Ada Pertarungan Empat Ideologi Jelang Pilpres 2024
Pertama, sebut saja ideologi politik reformasi. Paham ini mulai dibawa oleh Presiden Habibie ketika dia menjadi presiden pertama era reformasi. Lalu dilanjutkan Gus Dur, Megawati, SBY dan sekarang Jokowi.
"Apa itu paham politik reformasi? Itu adalah varian demokrasi yang khas Indonesia. Ada kebebasan politik di sana. Berbeda dengan Orde Baru ataupun Orde Lama. Ada kebebasan ekonomi. Semua warga negara punya hak yang sama, apapun agamanya. Tapi berbeda dengan demokrasi di barat, di Indonesia, kita punya departemen agama. Negara memberikan peran yang lebih besar pada agama, dibanding demokrasi barat," tambahnya.

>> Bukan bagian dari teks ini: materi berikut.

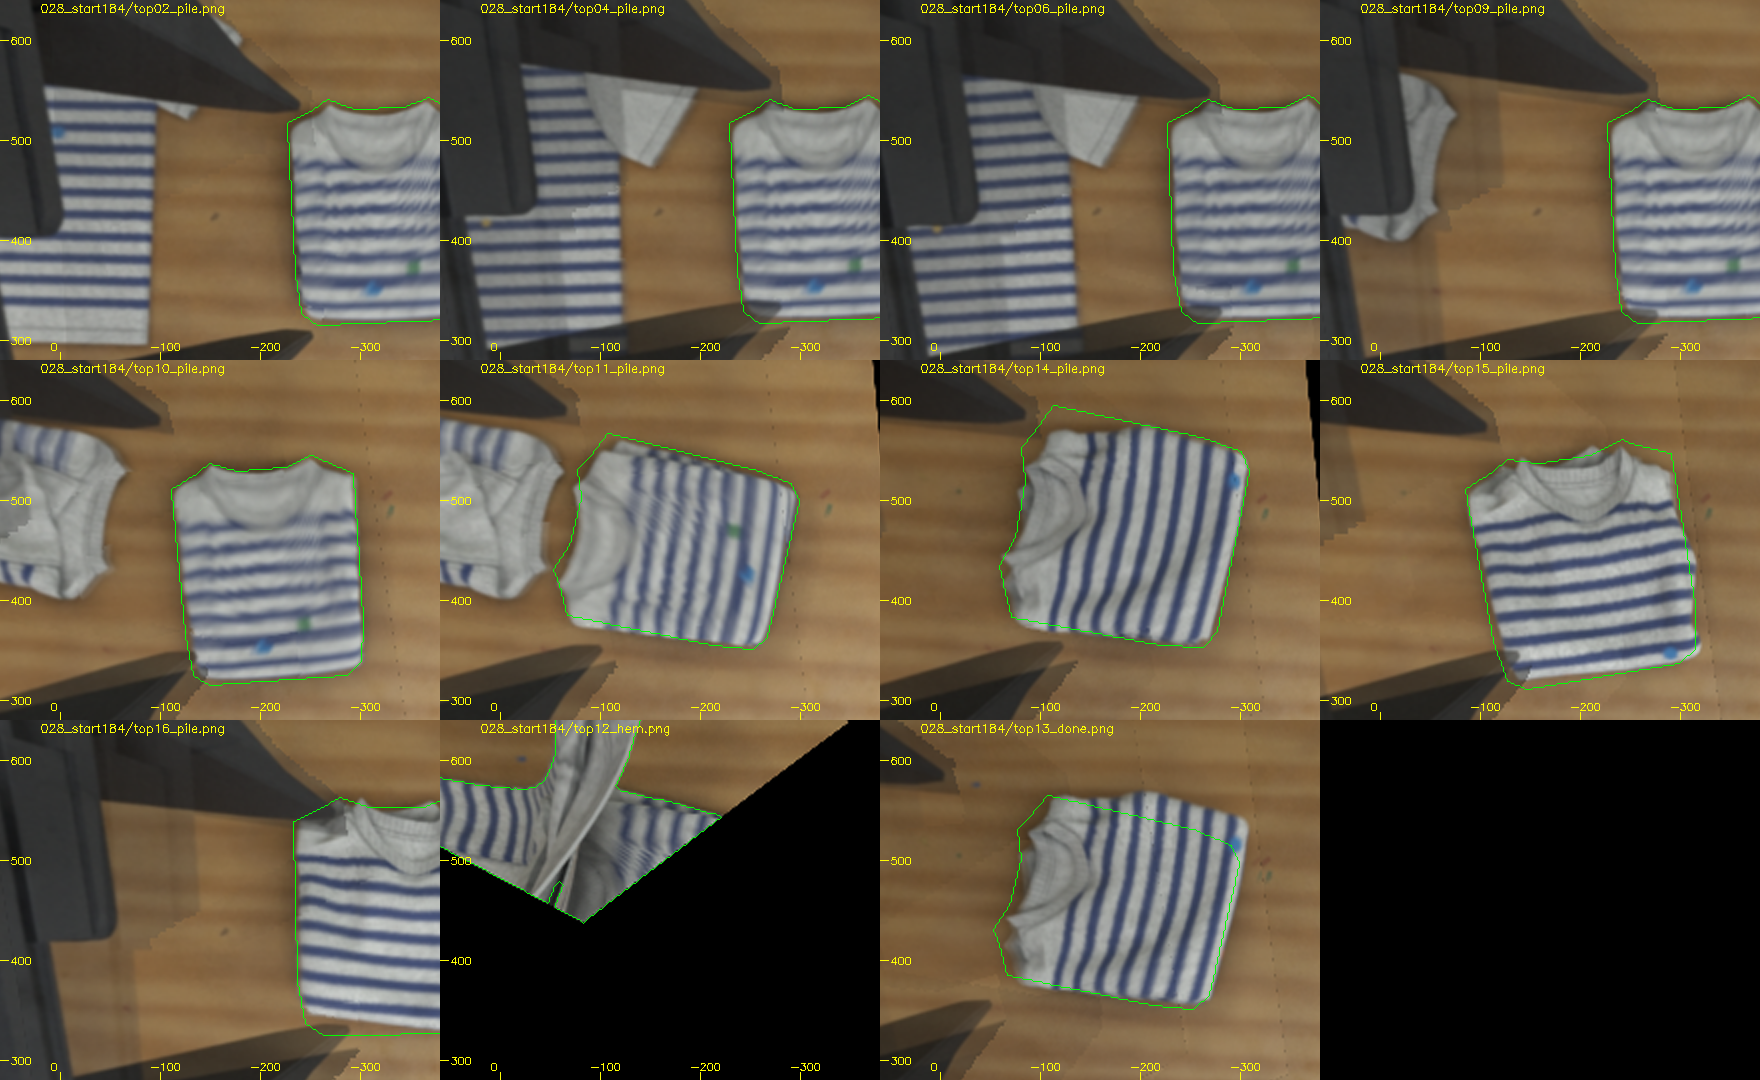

Ini, tuturnya, adalah ideologi mainstream. PDIP dan Golkar di dalamnya termasuk kaum minoritas. Dalam pilpres 2019 tempo hari, mayoritas pendukung ideologi ini ada di kubu Jokowi.
Ideologi ini mendapat tantangan dari tiga ideologi lainnya. Kedua, ideologi Islam Politik. Paham ini menginginkan syariat Islam lebih berperan di ruang publik.
"Bentuknya bisa macam- macam. Bisa Negara Islam. Bisa sistem khilafah. Bisa juga dengan nama NKRI bersyariah. Bagi paham ini, ideologi yang berlaku sekarang terlalu sekuler. Terlalu liberal. Terlalu memisahkan politik dari agama. Yang menonjol dalam ideologi ini adalah FPI, HTI. Kedua ormas ini berperan signifikan dalam pilpres 2019, di belakang Prabowo," sambung Denny.
Ketiga, ideologi “kembali ke UUD 45 Yang asli.” Paham ini tak menyetujui sistem politik ekonomi yang berlaku sekarang.
Mereka menganggapnya, secara politik terlalu liberal. Secara ekonomi, terlalu memberikan ruang pada perusahaan asing.
Pelopor paham ini awalnya adalah Persatuan Purnawirawan Angkaran Darat. Di tahun 2009, tokohnya adalah Letjen Suryadi. Mantan panglima TNI Djoko Santoso juga ada di barisan ini.